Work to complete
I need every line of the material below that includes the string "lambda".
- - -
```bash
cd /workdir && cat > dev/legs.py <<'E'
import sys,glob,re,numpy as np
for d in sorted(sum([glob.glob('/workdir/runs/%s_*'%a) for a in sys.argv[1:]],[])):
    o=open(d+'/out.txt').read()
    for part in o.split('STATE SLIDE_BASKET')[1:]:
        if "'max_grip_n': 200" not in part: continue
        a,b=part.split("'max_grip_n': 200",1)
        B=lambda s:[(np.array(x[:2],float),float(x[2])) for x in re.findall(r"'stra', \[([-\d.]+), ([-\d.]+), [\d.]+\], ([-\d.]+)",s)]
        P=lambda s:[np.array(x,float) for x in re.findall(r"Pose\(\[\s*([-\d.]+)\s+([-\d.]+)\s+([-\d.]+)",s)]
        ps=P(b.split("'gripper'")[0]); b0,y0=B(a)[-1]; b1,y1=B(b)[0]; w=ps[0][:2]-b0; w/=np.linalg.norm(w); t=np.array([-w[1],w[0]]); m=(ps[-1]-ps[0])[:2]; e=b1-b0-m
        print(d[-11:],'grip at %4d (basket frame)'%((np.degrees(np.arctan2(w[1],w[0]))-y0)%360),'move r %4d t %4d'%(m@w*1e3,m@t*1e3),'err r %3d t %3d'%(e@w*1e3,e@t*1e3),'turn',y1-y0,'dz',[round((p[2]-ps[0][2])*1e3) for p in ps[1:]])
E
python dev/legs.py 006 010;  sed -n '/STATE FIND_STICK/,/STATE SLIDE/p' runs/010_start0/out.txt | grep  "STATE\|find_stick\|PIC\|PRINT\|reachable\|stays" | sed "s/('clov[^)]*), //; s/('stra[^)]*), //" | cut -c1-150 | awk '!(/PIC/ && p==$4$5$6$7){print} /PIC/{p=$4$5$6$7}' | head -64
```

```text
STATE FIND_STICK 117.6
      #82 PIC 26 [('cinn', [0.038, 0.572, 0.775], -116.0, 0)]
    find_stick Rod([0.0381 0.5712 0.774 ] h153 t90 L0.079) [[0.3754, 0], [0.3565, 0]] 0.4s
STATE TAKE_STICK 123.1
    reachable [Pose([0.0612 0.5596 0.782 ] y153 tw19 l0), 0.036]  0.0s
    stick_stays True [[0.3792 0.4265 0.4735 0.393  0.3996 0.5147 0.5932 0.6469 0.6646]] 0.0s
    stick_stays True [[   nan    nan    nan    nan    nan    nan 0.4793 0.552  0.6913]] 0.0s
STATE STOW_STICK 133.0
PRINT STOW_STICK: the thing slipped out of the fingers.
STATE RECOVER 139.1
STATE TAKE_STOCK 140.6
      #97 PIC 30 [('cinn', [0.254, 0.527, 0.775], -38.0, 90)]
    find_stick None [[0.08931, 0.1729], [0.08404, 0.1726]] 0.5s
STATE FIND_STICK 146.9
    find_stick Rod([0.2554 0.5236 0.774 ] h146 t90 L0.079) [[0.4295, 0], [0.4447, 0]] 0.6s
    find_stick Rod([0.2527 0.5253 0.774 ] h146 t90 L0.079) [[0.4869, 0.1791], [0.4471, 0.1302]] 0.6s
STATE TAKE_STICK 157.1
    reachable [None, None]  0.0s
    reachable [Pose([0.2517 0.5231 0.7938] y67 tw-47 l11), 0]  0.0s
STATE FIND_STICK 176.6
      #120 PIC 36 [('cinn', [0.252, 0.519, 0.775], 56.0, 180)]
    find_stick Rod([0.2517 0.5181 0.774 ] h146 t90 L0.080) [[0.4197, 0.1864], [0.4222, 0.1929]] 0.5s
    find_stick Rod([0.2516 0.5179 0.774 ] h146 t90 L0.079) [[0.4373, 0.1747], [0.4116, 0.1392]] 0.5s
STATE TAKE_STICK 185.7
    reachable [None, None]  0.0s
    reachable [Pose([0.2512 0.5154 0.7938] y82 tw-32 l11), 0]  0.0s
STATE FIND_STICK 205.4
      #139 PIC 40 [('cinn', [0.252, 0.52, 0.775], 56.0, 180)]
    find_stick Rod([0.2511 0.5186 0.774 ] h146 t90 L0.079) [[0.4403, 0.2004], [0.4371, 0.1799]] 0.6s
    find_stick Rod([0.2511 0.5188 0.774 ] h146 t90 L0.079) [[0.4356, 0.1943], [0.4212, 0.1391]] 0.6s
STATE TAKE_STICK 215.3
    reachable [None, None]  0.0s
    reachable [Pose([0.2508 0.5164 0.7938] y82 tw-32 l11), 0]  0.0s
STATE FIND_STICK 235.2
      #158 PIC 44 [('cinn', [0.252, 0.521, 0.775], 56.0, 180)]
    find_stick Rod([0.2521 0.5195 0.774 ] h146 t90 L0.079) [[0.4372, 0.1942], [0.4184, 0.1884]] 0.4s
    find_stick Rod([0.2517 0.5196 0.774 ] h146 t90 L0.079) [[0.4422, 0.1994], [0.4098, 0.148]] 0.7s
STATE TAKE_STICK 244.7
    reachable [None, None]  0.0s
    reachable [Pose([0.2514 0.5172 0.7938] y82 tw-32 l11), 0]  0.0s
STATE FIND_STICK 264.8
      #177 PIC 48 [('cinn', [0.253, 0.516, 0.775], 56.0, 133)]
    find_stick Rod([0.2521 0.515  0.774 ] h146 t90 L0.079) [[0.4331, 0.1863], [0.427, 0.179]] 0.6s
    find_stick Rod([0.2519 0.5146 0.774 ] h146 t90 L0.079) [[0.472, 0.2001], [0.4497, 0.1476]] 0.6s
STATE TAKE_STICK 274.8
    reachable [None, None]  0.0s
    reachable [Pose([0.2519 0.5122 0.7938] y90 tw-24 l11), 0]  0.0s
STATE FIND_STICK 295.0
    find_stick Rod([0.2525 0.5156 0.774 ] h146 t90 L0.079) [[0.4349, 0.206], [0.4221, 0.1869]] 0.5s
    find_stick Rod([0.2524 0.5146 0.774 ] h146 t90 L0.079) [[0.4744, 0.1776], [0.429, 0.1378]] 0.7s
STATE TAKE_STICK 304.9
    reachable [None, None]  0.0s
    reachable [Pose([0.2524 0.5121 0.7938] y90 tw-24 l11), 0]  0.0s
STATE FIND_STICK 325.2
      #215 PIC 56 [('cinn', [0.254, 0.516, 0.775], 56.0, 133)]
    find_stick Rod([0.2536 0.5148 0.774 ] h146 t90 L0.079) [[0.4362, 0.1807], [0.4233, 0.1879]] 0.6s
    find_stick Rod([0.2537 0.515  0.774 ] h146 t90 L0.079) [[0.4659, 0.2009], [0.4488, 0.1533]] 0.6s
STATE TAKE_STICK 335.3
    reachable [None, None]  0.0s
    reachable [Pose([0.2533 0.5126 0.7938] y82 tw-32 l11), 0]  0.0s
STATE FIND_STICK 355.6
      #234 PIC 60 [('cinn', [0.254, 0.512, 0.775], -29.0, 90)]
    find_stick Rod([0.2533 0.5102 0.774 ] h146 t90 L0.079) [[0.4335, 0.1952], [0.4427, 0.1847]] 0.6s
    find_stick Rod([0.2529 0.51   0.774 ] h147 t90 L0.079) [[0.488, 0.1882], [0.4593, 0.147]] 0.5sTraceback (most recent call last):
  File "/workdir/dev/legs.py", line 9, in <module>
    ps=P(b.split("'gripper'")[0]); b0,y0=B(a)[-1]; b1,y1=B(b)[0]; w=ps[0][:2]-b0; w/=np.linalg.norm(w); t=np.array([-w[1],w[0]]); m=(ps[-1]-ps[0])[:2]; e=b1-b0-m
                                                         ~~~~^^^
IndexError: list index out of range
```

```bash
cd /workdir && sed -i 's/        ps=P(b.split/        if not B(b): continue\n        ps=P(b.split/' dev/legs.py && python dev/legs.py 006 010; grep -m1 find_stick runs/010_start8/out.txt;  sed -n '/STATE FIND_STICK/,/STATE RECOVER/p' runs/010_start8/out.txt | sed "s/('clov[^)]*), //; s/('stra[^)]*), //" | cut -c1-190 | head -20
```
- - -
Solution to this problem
        B=lambda s:[(np.array(x[:2],float),float(x[2])) for x in re.findall(r"'stra', \[([-\d.]+), ([-\d.]+), [\d.]+\], ([-\d.]+)",s)]
        P=lambda s:[np.array(x,float) for x in re.findall(r"Pose\(\[\s*([-\d.]+)\s+([-\d.]+)\s+([-\d.]+)",s)]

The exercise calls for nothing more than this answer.